The analyst and industry sources agreed that the changes to the LCR not only increase the likelihood of a delay in the NSFR, they set the stage for a larger re-think of the controversial measure.
“There is a correlation” between the two measures and their implementation, said one of the credit analysts, because the NSFR is supposed to pick up where the LCR leaves off. He noted that at the very least, the extended phase-in period for the LCR gives banks more time to monetize their long-term capital.
But it also gives them reason to expect that lobbying for more flexible terms on the NSFR would be similarly effective, especially as memories of the 2007 financial crisis recede.
For its part, the Basel Committee says it remains committed to the current implementation schedule for the NSFR and to the principle that requiring banks to hold high quality liquid assets for up to a year is necessary to prevent a future systemic collapse.
A person familiar with the Basel Committee’s plans also insisted that the implementation of the LCR and NSFR are not linked, but that the committee has prioritised its work on the LCR because it was due to be implemented earlier.
NSFR is in many ways more intrusive than LCR because it examines banks’ business models and practices. This requires banks to better match their assets and liabilities to prevent them from running out of funding if an extended crisis restricts their access to funding markets for up to a year. Such prolonged crisis conditions were responsible for the collapse of Northern Rock in 2007 and to a large extent Lehman Brothers the following year.
But two banking industry sources said they consider the current draft of the NSFR fundamentally flawed for several reasons. One of these sources said the NSFR as it is drafted really doesn’t work, in part because its “one-size-fits-all” approach makes otherwise stable funding facilities such as repurchase agreements (repos) unviable. At the same time, he said, the new standard creates “perverse incentives” that would cause banks to load up on potentially riskier assets simply because they match liabilities and allow the bank to meet the minimum standard.
One example of this is that a bank holding blue chip equities would be required to hold more stable funding (50%) than it would for a nine-month loan to a hedge fund, which can be held at a 0% weighting. Similarly, he said marketable securities held for less than a year are risk weighted at 5% under NSFR, while a retail mortgage loan somehow falls into the “all other assets” category, thereby requiring a 100% risk weighting.
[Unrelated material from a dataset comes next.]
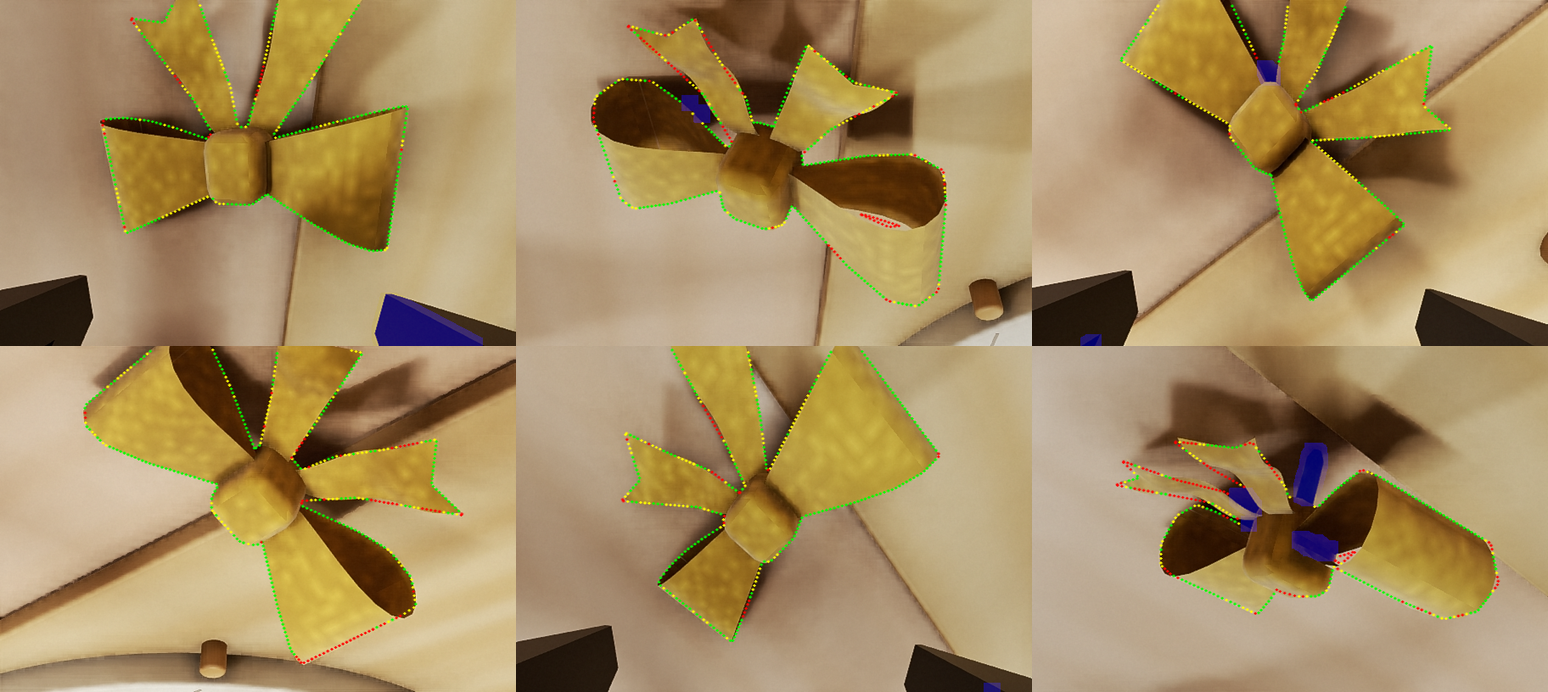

Both industry sources said that while they welcome the compromise on the LCR and the longer implementation time frame, they feel the kind of issues that the NSFR tries to manage are more effectively addressed through the Basel III framework’s existing Pillar 2 requirements. These requirements include regular reporting of liquidity risks by the banks along with closer monitoring of cash flow forecasts and stress testing by the supervisor.
The second industry source said that regulators globally are already monitoring bank liquidity “much more closely than previously,” by looking at their models and monitoring the maturity of assets they hold, as well as by stress testing cash flows. He expects Pillar 2 reporting and national supervision to become the cornerstone of bank liquidity monitoring under Basel III.
This source cited a recent example of intensifying regulatory commitment to maintaining adequate liquidity in a recent note sent by the UK’s FSA to bank fund managers. He said that in the letter, the FSA asked fund managers to avoid putting retail clients into term deposits so as to “make sure deposits are on call,” as well as to protect depositors from losses in the event of a crisis.
The second industry source said he now expects that NSFR “will fade into the background over the next few years” as further lobbying by banks convinces regulators that implementation is both unnecessary and counter-productive. FSA declined to comment.